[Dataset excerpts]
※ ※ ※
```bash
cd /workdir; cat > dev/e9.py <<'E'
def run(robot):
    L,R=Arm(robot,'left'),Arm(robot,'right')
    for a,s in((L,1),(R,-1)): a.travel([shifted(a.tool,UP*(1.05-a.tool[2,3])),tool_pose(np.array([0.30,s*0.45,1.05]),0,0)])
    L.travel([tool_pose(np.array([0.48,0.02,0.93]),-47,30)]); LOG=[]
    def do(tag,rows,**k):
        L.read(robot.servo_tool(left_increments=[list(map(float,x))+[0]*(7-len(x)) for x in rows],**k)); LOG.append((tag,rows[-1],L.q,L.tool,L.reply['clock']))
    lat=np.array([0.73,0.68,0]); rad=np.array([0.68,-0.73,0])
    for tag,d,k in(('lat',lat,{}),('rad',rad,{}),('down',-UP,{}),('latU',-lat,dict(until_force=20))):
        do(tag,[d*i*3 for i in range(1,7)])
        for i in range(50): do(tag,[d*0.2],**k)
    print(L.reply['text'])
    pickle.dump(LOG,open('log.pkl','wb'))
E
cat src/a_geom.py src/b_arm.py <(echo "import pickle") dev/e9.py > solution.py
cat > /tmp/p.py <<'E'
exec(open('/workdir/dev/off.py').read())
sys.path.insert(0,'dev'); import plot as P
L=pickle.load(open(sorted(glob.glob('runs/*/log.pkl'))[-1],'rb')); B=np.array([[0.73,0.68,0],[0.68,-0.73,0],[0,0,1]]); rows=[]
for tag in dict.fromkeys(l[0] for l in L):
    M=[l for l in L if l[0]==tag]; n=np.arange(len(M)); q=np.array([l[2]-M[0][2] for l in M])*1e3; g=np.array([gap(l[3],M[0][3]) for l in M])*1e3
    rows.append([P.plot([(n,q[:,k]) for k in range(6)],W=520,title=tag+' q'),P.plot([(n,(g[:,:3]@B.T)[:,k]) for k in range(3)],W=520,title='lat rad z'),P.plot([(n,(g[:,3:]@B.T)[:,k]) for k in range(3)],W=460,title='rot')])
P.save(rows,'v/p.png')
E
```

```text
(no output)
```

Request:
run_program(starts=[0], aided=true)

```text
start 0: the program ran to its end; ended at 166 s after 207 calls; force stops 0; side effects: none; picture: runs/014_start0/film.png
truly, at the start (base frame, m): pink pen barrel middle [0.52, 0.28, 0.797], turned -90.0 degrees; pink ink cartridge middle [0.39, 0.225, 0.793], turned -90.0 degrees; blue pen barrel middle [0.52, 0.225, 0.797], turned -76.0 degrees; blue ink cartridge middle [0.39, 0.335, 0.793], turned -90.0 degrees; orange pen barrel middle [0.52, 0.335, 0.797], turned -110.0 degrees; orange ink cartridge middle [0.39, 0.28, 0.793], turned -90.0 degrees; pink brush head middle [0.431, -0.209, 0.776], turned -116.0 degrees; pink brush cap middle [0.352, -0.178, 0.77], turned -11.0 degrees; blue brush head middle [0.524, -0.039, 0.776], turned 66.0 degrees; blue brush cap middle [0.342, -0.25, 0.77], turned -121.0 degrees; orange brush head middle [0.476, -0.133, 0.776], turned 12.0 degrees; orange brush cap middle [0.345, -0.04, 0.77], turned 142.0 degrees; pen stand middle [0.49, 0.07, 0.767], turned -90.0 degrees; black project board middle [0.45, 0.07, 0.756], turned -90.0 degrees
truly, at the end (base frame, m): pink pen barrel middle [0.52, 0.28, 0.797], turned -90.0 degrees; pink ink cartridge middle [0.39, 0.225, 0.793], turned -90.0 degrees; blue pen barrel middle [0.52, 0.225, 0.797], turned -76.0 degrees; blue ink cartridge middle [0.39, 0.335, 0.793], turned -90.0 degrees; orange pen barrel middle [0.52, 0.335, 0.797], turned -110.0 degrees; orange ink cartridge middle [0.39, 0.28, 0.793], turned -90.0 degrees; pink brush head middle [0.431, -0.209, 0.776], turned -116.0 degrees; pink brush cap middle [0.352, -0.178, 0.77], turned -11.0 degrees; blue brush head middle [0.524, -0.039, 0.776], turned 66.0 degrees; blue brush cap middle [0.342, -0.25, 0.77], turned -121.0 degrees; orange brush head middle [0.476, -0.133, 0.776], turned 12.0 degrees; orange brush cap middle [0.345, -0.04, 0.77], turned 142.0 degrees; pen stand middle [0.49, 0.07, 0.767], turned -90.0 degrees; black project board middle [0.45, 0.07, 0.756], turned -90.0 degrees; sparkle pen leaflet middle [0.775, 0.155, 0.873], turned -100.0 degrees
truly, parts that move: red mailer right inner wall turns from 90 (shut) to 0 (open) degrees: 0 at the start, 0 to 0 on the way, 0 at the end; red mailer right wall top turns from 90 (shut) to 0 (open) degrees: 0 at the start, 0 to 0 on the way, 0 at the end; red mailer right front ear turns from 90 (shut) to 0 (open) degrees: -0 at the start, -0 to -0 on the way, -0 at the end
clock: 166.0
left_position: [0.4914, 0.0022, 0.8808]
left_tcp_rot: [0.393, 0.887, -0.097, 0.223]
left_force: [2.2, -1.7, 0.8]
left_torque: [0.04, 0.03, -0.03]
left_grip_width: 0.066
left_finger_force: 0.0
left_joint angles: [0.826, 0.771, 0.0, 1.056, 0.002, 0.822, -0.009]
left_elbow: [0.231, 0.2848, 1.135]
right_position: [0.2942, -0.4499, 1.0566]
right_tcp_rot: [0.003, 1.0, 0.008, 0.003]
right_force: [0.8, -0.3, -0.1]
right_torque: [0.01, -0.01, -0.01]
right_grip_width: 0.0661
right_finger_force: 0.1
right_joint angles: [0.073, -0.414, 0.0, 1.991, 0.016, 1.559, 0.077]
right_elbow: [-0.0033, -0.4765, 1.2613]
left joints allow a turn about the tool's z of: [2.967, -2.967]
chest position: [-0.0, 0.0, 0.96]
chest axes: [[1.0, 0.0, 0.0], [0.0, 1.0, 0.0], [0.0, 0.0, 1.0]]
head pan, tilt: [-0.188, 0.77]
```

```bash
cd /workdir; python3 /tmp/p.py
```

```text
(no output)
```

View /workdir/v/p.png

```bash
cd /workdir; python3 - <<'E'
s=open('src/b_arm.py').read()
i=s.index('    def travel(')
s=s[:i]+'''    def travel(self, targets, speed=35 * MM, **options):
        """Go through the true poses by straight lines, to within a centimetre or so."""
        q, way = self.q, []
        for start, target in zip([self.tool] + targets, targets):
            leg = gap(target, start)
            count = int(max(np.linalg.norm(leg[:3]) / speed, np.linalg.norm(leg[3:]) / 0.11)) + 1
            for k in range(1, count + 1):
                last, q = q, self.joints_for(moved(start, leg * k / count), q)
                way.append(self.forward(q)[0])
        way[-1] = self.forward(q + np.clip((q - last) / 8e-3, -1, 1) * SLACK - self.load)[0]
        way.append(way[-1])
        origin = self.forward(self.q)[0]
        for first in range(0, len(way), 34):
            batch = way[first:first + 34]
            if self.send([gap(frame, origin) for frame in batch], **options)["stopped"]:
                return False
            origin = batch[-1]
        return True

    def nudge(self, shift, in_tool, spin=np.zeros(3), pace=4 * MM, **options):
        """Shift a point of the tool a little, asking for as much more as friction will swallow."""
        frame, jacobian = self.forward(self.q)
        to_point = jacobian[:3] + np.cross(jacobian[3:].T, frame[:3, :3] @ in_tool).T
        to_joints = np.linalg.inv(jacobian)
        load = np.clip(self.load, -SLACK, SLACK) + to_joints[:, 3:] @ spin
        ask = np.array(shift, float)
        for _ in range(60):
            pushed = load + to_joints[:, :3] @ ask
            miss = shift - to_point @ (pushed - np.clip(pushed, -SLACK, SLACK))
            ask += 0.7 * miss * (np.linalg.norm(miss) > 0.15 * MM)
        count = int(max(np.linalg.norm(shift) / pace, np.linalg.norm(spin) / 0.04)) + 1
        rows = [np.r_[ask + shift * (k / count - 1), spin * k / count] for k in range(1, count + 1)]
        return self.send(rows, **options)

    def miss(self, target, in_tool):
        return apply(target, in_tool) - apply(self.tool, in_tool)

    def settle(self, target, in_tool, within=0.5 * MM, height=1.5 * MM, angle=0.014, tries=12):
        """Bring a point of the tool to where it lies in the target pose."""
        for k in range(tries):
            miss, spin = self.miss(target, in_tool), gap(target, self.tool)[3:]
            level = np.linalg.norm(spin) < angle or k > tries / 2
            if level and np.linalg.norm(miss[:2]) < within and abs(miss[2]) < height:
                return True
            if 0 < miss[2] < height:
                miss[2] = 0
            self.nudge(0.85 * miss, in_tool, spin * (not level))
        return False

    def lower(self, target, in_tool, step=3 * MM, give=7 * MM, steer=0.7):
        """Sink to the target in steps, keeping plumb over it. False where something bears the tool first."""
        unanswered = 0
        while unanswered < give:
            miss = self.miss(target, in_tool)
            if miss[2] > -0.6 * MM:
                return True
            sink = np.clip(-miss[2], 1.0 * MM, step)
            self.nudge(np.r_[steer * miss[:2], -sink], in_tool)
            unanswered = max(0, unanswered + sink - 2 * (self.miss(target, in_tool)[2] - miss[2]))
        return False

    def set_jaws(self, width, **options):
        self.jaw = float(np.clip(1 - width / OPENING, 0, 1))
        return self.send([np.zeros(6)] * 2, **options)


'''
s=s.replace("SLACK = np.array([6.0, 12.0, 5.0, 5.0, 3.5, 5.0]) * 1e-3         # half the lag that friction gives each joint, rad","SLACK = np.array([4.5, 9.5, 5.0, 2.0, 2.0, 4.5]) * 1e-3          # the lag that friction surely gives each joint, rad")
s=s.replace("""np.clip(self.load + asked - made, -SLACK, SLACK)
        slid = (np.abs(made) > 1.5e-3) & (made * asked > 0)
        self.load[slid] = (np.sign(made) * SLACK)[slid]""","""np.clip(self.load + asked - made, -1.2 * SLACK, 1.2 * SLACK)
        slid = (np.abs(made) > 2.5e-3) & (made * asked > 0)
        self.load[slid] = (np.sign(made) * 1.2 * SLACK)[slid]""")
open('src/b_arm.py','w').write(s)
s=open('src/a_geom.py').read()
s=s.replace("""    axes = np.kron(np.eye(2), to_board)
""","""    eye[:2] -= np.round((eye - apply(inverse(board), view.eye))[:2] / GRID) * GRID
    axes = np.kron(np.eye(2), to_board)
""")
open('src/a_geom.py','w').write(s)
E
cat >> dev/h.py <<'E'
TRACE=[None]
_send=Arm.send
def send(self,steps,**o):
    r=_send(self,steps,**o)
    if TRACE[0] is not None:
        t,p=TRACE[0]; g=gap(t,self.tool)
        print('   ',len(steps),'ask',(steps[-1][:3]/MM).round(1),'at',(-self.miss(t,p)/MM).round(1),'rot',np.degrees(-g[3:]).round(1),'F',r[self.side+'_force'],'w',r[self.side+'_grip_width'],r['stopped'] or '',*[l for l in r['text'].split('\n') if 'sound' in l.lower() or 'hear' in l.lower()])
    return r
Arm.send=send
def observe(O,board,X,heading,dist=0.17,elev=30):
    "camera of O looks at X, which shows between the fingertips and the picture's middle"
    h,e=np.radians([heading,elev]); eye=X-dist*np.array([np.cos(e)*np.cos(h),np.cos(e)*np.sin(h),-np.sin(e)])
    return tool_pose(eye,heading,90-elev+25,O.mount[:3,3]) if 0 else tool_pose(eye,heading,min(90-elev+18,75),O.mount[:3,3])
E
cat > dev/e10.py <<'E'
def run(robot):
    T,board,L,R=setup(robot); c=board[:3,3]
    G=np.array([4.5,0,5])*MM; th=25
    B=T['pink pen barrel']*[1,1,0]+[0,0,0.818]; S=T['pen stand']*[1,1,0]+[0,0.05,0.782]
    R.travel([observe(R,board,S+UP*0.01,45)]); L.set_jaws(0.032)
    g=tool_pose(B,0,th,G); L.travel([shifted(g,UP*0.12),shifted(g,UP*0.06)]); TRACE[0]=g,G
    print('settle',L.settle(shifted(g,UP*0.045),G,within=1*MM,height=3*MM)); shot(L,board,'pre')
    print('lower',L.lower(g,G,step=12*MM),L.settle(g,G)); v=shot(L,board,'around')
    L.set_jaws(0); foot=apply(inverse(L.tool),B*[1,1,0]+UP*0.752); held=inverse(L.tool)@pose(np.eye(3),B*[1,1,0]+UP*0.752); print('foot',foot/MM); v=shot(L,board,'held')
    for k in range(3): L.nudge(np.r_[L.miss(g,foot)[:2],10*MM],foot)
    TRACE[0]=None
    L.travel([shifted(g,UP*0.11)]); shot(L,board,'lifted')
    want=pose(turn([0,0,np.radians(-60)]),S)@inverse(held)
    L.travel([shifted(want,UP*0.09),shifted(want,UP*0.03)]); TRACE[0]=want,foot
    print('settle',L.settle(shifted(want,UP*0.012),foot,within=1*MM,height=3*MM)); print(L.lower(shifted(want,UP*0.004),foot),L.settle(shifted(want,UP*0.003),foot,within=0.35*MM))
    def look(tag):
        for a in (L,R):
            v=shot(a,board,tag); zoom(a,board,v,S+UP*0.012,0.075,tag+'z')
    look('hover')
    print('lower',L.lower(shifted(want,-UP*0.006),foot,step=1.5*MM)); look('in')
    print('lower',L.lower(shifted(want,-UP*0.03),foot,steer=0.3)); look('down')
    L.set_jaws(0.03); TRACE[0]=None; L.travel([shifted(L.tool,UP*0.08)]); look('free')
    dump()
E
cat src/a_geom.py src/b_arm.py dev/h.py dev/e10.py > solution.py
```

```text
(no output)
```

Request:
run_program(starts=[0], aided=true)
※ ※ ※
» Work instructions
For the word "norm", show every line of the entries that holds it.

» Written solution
            count = int(max(np.linalg.norm(leg[:3]) / speed, np.linalg.norm(leg[3:]) / 0.11)) + 1
            ask += 0.7 * miss * (np.linalg.norm(miss) > 0.15 * MM)
        count = int(max(np.linalg.norm(shift) / pace, np.linalg.norm(spin) / 0.04)) + 1
            level = np.linalg.norm(spin) < angle or k > tries / 2
            if level and np.linalg.norm(miss[:2]) < within and abs(miss[2]) < height:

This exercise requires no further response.